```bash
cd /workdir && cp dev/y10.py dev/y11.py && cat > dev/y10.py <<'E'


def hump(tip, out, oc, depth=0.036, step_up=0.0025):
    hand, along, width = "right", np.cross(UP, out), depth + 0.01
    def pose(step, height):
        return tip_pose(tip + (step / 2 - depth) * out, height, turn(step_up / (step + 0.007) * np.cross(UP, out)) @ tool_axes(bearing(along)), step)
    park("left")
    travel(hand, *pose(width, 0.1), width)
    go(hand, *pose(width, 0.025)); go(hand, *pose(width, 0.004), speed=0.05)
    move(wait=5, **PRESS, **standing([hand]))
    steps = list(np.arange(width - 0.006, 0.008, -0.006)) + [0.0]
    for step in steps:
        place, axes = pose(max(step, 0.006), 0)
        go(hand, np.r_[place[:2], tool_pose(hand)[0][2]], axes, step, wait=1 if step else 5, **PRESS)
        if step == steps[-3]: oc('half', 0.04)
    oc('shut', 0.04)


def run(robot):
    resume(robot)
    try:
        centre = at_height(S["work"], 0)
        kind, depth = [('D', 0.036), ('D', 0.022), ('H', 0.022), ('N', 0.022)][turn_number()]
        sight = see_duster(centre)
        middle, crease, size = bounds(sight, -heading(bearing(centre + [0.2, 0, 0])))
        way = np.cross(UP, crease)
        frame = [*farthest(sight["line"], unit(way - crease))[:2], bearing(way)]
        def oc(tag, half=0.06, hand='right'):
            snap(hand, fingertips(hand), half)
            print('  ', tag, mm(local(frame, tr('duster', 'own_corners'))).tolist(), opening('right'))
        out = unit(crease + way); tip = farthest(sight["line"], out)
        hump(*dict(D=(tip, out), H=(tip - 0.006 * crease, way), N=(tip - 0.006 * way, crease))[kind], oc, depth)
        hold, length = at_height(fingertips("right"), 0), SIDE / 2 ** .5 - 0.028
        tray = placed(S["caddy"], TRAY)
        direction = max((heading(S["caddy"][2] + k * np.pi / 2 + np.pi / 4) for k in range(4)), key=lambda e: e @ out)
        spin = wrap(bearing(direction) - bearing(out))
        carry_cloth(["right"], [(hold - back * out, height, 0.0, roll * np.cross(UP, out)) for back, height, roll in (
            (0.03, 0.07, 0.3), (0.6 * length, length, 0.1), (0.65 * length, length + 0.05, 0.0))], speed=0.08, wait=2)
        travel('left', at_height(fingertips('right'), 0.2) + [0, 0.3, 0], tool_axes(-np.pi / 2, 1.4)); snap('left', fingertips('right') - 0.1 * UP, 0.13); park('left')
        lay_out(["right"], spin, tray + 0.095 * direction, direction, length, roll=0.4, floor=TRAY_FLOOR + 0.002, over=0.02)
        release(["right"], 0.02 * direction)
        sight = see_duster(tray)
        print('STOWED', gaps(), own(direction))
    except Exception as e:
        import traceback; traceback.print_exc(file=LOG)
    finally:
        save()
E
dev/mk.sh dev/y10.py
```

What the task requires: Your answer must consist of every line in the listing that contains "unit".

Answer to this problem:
        frame = [*farthest(sight["line"], unit(way - crease))[:2], bearing(way)]
        out = unit(crease + way); tip = farthest(sight["line"], out)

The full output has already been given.